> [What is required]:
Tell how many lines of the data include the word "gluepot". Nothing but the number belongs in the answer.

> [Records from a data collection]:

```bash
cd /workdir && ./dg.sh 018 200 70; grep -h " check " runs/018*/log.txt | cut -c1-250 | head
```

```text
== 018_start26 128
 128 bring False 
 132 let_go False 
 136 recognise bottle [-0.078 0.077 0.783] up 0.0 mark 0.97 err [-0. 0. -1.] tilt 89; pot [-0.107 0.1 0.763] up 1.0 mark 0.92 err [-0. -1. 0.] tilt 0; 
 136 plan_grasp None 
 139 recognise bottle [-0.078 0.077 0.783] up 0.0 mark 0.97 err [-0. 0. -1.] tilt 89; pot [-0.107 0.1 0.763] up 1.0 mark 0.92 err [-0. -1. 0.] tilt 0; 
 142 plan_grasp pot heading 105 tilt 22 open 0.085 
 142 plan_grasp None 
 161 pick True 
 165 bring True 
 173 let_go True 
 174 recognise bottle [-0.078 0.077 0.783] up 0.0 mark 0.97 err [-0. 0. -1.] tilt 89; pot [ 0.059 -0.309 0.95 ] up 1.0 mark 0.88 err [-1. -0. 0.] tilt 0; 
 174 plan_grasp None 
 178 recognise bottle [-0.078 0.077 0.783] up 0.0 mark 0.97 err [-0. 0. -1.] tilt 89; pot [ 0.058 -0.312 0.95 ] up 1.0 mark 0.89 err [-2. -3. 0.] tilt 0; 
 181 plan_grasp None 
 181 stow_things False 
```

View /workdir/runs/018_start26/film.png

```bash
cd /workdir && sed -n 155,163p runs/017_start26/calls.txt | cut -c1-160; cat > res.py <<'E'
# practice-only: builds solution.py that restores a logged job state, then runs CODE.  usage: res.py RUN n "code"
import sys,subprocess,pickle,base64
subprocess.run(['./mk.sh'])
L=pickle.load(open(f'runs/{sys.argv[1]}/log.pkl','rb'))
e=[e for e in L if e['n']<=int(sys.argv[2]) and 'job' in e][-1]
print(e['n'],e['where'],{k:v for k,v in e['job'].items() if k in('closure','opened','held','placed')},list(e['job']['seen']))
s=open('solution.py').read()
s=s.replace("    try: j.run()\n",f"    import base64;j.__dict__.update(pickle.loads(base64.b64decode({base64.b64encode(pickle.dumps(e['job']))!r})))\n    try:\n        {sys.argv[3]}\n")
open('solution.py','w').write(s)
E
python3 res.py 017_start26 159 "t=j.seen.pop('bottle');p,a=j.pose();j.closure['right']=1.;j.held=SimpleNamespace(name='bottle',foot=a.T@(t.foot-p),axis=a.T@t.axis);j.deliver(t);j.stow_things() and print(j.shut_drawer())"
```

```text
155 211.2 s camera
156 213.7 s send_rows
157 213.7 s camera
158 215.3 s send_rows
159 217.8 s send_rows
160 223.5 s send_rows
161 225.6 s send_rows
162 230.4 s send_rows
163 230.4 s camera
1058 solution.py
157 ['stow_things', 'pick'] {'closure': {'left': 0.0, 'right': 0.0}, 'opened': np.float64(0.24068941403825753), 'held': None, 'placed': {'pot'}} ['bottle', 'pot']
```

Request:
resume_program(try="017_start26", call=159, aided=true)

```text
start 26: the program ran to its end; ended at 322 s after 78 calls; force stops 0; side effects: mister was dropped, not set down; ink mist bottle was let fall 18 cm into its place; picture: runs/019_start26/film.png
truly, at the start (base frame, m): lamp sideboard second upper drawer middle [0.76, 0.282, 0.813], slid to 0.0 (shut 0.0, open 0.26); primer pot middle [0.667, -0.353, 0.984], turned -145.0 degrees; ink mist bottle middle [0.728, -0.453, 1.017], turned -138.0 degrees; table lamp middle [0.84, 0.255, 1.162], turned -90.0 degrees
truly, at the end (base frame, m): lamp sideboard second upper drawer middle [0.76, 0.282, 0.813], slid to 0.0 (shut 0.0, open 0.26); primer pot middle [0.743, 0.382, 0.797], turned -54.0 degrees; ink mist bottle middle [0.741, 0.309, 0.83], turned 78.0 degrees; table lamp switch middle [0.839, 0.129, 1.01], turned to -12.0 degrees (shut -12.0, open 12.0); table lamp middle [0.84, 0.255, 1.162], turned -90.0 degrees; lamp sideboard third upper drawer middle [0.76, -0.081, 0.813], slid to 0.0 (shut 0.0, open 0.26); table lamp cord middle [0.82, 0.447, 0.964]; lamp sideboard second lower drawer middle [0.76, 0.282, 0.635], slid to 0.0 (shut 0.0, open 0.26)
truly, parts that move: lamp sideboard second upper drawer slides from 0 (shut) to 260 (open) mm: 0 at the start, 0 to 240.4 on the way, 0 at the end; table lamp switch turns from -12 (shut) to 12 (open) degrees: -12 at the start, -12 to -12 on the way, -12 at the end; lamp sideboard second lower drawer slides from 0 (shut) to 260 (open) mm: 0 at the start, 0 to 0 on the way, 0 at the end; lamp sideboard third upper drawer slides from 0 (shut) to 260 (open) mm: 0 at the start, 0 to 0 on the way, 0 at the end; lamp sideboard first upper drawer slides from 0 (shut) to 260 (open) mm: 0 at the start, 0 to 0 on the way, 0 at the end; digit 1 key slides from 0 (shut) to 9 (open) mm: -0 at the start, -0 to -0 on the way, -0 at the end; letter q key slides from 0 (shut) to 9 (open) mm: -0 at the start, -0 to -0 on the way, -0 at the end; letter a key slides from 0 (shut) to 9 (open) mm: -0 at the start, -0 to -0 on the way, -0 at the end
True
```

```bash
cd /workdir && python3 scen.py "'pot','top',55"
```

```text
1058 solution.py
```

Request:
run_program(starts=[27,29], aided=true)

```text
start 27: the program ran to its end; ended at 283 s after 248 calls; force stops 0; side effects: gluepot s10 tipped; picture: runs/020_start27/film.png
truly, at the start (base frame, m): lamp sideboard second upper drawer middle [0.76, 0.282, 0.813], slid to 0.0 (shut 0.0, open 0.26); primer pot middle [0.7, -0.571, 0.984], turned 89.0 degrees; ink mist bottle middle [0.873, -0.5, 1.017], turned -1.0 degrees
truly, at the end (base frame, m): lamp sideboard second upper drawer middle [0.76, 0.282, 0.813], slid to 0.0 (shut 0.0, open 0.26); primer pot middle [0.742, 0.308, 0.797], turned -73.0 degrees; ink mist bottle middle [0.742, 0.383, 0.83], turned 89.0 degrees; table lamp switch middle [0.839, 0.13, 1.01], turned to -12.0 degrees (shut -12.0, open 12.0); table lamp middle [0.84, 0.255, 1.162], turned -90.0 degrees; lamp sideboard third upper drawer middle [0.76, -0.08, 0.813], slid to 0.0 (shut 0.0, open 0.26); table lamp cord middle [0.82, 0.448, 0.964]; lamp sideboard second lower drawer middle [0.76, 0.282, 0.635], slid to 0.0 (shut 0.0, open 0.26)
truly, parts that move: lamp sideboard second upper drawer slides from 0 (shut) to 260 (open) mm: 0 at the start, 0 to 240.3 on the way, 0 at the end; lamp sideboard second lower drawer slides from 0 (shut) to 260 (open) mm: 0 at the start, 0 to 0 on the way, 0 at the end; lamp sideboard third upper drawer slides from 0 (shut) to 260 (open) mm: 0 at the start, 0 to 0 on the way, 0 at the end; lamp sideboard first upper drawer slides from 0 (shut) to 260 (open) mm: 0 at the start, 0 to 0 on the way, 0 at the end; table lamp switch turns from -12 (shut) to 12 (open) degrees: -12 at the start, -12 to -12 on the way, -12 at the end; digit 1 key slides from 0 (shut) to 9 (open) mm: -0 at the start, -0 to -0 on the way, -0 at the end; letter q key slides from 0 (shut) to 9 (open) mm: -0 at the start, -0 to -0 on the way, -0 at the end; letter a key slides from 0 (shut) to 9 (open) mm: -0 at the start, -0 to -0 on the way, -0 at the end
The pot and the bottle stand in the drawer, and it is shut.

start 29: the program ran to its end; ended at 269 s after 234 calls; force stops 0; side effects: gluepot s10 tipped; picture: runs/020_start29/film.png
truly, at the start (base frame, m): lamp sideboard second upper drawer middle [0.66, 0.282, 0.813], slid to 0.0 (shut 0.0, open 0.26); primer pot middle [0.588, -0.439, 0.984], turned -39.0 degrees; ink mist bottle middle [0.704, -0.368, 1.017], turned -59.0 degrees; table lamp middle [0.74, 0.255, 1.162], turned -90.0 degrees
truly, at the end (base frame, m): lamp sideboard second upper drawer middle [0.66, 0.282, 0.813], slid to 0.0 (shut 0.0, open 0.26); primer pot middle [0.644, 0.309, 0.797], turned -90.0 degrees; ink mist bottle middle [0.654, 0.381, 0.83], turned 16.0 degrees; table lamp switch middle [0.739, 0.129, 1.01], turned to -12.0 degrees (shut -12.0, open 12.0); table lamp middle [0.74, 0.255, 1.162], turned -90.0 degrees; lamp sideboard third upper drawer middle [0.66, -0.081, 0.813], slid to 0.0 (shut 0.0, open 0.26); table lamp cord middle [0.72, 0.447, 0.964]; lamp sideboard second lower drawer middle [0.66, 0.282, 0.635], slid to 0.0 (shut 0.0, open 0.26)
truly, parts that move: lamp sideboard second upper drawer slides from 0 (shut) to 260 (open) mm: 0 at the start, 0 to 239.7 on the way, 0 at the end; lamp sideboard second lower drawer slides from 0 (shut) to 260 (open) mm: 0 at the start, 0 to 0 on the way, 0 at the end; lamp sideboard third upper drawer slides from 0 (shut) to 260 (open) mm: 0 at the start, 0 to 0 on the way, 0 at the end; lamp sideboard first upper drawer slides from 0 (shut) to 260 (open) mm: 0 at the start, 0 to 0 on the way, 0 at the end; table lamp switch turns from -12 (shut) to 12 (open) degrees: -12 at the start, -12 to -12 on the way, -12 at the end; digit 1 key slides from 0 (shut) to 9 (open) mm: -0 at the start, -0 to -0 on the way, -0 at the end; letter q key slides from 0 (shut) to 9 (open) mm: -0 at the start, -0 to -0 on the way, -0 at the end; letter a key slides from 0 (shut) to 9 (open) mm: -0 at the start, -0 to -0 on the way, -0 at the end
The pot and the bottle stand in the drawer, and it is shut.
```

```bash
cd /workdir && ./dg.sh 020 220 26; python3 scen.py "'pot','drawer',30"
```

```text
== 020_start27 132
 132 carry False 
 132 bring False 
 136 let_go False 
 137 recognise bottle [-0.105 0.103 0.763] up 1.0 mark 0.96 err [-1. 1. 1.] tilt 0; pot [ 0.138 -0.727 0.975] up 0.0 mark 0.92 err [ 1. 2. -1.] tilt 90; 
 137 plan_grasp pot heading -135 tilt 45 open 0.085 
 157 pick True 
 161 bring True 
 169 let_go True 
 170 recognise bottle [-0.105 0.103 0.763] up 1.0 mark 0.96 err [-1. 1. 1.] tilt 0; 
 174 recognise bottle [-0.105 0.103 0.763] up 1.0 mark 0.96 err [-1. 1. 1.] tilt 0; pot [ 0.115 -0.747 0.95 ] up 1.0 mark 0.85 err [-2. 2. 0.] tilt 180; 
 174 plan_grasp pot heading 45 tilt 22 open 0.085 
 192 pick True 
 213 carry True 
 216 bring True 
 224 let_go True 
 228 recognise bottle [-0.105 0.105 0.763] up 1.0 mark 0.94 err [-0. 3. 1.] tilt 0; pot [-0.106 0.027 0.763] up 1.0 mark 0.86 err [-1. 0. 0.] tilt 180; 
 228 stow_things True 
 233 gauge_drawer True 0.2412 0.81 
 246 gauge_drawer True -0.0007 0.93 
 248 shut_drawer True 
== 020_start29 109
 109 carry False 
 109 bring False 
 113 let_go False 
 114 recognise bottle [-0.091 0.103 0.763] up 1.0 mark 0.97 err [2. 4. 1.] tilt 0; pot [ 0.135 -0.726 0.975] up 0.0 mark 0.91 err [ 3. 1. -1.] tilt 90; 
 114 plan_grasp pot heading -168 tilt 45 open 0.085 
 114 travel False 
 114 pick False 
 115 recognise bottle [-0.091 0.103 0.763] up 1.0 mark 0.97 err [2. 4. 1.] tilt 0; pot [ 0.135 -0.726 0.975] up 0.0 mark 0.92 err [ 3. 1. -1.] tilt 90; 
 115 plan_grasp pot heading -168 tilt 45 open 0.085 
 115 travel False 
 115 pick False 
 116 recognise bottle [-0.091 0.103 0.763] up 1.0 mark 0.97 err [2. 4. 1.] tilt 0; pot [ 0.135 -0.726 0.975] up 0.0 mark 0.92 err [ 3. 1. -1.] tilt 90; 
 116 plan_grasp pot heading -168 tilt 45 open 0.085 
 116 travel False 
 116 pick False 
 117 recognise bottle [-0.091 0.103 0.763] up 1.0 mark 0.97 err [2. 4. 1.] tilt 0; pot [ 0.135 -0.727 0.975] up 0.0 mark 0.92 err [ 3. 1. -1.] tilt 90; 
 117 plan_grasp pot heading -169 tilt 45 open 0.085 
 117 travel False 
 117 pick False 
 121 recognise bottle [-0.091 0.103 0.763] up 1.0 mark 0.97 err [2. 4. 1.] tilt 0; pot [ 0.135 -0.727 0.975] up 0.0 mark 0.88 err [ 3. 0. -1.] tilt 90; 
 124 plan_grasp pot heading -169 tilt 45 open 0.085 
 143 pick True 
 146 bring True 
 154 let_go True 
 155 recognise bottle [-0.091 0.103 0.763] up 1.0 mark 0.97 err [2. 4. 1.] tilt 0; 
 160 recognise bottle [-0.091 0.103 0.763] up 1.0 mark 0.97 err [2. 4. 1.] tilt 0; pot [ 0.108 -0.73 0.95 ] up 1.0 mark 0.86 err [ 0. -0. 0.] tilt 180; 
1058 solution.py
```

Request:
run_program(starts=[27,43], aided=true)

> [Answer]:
2